The Globe asked gun experts to review dozens of screenshots of advertisements by Mill dealers to see if they were for guns or parts that were forbidden under Healey’s guidance.

Gary Klein, a legal consultant who, as assistant attorney general, was the lead architect of the 2016 enforcement notice, said many “appear to be for products that it would be illegal for anyone other than a law enforcement officer to own in Massachusetts,” adding that further investigation is needed to determine if any criminal act or civil violation took place.

Healey’s office would not comment on the advertisements, and her spokesperson Jillian Fennimore said she “cannot confirm or deny the existence of an investigation” into the Mill.

Fennimore added that Healey’s office has offered assistance and guidance to local officials following the Globe’s story, but declined to specify.

The State Police and ATF also declined to comment.

Middlesex County District Attorney Marian Ryan would not say if she was looking into whether any of the dealers at the Mill had committed a crime.

But Ryan said she was already aware that some dealers there were selling the parts to make untraceable “ghost guns,” and that she will continue to push for legislation that would make it easier to criminally charge people for selling or possessing such guns.

State Senator Jamie Eldridge, a Democrat, said he’s received more than 50 calls and e-mails from Littleton residents concerned about the Globe’s findings.
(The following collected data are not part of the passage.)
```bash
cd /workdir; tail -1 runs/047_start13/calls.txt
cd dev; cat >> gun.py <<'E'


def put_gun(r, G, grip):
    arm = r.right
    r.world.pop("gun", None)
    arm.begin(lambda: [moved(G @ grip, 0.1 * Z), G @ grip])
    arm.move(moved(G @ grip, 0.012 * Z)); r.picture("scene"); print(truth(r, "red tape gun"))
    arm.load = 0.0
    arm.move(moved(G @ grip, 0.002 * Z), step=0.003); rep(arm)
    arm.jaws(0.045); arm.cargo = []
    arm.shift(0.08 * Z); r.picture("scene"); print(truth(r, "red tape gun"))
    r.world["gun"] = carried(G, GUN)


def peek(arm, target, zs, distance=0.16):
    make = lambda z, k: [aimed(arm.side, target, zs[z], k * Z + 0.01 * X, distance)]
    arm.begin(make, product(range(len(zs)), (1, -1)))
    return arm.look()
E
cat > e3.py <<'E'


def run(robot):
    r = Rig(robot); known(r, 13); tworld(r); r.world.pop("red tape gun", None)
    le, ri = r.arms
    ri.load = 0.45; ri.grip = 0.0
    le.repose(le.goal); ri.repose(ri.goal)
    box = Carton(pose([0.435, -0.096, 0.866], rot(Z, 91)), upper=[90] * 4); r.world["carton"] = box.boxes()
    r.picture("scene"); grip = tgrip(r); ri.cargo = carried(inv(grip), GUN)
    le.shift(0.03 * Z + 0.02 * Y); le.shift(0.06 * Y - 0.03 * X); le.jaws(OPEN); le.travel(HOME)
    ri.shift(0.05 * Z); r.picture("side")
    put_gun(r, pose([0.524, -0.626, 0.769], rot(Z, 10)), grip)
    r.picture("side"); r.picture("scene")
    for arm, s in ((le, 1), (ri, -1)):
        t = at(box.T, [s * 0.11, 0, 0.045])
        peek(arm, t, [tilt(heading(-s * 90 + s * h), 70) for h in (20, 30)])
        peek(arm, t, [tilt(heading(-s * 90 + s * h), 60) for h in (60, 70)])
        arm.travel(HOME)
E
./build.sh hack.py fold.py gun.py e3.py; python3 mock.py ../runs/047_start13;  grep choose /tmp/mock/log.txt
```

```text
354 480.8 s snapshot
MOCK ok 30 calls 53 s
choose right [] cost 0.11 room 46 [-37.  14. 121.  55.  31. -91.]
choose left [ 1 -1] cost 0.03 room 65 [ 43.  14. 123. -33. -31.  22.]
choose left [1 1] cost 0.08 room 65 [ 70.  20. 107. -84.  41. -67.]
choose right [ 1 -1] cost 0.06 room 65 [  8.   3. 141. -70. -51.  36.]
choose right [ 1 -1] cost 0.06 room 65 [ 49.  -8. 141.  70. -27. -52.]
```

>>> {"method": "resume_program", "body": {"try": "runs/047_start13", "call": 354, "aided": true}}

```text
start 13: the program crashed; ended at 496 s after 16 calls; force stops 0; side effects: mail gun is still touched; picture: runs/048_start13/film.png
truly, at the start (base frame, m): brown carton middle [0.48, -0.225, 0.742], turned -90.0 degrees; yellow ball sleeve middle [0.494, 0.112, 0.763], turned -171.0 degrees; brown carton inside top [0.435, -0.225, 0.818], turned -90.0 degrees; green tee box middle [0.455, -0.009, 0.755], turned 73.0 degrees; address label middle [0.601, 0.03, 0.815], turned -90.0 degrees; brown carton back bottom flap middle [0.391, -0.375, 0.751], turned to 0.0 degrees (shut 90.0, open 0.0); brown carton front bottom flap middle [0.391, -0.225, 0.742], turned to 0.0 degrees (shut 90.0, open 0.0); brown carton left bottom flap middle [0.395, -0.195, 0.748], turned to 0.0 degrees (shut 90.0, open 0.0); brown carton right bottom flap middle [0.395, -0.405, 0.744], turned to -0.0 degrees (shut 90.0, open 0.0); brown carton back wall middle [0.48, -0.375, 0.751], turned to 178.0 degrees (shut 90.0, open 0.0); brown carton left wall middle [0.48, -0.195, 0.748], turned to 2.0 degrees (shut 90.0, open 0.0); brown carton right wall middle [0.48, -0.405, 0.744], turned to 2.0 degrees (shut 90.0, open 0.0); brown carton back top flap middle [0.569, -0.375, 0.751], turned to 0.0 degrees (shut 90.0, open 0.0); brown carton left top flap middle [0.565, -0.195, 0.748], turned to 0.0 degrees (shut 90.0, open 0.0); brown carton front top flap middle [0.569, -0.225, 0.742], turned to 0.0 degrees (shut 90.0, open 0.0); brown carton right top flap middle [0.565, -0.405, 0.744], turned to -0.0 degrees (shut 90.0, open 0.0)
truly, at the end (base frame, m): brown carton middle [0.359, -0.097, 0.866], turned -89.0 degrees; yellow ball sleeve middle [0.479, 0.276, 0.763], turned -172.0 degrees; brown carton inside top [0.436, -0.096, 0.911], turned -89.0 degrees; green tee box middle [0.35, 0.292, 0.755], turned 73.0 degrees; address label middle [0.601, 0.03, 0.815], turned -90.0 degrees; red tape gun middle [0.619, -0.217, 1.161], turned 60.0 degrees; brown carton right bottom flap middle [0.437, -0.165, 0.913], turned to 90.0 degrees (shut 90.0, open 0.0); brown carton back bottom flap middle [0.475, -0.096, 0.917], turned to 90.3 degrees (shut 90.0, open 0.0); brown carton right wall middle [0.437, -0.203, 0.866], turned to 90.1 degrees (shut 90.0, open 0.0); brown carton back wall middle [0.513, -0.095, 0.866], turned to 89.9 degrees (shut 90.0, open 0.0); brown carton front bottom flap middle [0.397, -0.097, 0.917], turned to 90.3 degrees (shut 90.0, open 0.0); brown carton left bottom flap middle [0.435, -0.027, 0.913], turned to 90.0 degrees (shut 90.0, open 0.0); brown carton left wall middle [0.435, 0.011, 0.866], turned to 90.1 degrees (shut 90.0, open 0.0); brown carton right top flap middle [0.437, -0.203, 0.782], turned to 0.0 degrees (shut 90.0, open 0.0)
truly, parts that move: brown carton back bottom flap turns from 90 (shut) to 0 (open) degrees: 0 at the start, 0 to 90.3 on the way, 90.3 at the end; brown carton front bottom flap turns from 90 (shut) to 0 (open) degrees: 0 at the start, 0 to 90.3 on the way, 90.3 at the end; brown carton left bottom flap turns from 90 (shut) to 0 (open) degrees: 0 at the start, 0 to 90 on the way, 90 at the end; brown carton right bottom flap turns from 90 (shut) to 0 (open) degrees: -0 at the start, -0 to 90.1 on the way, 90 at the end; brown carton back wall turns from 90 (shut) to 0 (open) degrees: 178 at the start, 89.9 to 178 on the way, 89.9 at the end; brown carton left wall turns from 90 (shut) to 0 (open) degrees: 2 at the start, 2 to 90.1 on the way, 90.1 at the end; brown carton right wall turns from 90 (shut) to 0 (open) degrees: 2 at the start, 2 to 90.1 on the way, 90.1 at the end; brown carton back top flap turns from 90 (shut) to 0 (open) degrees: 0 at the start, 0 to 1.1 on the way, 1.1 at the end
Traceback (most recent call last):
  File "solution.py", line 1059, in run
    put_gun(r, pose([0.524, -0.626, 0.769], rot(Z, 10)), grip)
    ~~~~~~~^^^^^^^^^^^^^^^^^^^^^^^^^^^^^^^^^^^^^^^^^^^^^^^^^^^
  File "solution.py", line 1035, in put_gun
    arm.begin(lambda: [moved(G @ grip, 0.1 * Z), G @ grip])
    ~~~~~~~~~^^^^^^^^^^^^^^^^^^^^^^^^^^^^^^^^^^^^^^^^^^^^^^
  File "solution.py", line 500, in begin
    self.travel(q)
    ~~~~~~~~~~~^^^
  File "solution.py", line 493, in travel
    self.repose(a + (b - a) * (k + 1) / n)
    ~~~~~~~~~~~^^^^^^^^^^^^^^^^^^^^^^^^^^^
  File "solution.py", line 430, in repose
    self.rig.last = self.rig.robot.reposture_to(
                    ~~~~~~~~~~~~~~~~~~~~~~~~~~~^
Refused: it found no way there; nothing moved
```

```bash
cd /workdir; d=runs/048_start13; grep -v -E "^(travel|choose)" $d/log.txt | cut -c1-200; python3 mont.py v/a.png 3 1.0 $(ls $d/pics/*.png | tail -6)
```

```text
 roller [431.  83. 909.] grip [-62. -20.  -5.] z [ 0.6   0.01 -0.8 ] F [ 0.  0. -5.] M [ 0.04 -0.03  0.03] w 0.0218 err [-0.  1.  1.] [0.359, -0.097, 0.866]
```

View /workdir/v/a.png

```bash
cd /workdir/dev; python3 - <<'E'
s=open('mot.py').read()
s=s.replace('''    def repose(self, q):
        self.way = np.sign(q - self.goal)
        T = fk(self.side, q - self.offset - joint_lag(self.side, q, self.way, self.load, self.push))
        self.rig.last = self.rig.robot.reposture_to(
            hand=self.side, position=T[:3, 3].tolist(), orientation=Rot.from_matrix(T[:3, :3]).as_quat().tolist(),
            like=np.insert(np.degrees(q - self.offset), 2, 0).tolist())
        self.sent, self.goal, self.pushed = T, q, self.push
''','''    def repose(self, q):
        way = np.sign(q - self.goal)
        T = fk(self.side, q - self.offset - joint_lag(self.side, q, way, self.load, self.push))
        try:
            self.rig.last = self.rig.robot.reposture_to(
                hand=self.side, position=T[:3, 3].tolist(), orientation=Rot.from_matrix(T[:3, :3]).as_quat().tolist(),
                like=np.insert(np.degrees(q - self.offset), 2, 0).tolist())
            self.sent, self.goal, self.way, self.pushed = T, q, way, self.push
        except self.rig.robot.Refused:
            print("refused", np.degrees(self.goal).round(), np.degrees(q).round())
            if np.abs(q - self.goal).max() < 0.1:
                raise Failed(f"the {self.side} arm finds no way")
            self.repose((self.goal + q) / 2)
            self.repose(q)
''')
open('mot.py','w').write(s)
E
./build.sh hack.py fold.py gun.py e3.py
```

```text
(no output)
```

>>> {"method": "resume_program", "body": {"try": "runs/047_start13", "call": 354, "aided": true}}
He said he is considering spearheading bills to codify the attorney general’s enforcement notice, regulate the sale of gun parts, limit the number of gun dealers allowed within a certain proximity of each other, and either provide funding for local police to enforce state gun laws or turn the responsibility over to the State Police.

But, as for settling the immediate question of whether any of the 80-plus vendors at the Mill has been violating the state’s assault weapons ban, Eldridge and town officials said state authorities should step in.

“It’s a questionable legal area on what you’re allowed and not allowed to do, and what will withstand a legal challenge. So obviously we need the help of the attorney general in enforcing whatever the regulations are,” Select Board member Mark Rambacher said. “I don’t believe that we can do it by ourselves.”